Friday, April 01, 2011

Federal election history 5 and 6, 1882 and 1887

A couple of pretty dull elections here, 'tseems, and if we are going to wrap up by May 1, we have to move along.  Both elections saw the Conservative government of Prime Minister Macdonald re-elected without great change in standings in the House of Commons.

Canadians in the Northwest Territories did have their right to vote acknowledged in time for the 1887 election, but the 1885 conflict in the Red  South Saskatchewan River valley did not greatly change the results.  The conservatives lost seats in Quebec, but most of the leading francophone cabinet ministers did fine.

More interesting, perhaps, was the corruption of election processes.  Canada had not yet started to tamper with the constitutional principle of the equality-of-votes required by the BNA's rep-by-pop provisions.  But in Elections Acts in 1882 and 1885, Macdonald ruthlessly and cynically revised consitituency boundaries to gerrymander Liberal seats out of existence and create new Conservative ones.

Also in 1885, Macdonald created federal voting standards for the first time.  Since confederation, the federal elections had followed provincial rules, different in each province, on eligibility to vote and other voting procedures.  Liberals, including Wilfrid Laurier, denounced the 1885 creation of federal rules as a betrayal of the confederation bargain and a centralist assault on provincial autonomy. When he got into power, he'd change back to the provincial rules.

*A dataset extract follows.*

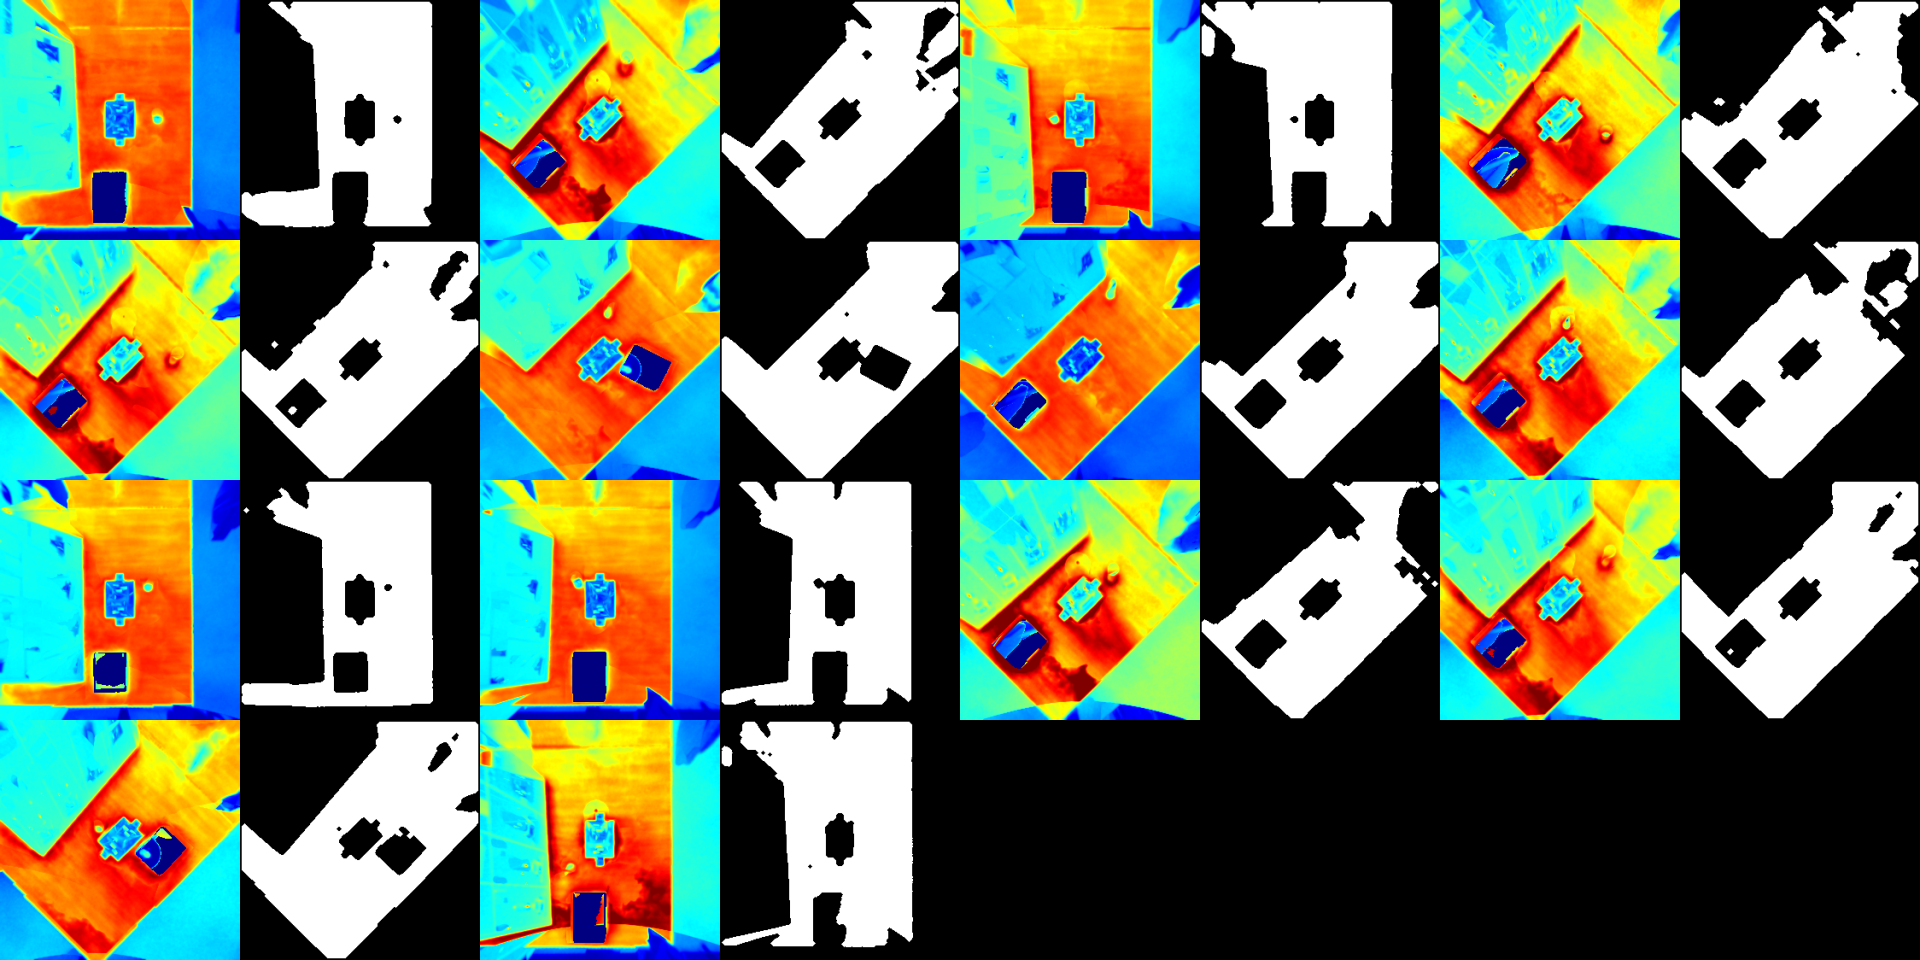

At first reading of the 1885 elections act, Macdonald proposed to enfranchise women. "I can only say that personally, I am strongly convinced, and every year for many years I have become more strongly convinced, of the justice of giving women otherwise qualified the suffrage. I am strongly of that opinion, and have been for a good many years." The provision was soon written out of the bill; it seems Macdonald was not serious about it.  But it got him a lot of good press in suffragist circles, though more outside Canada than inside.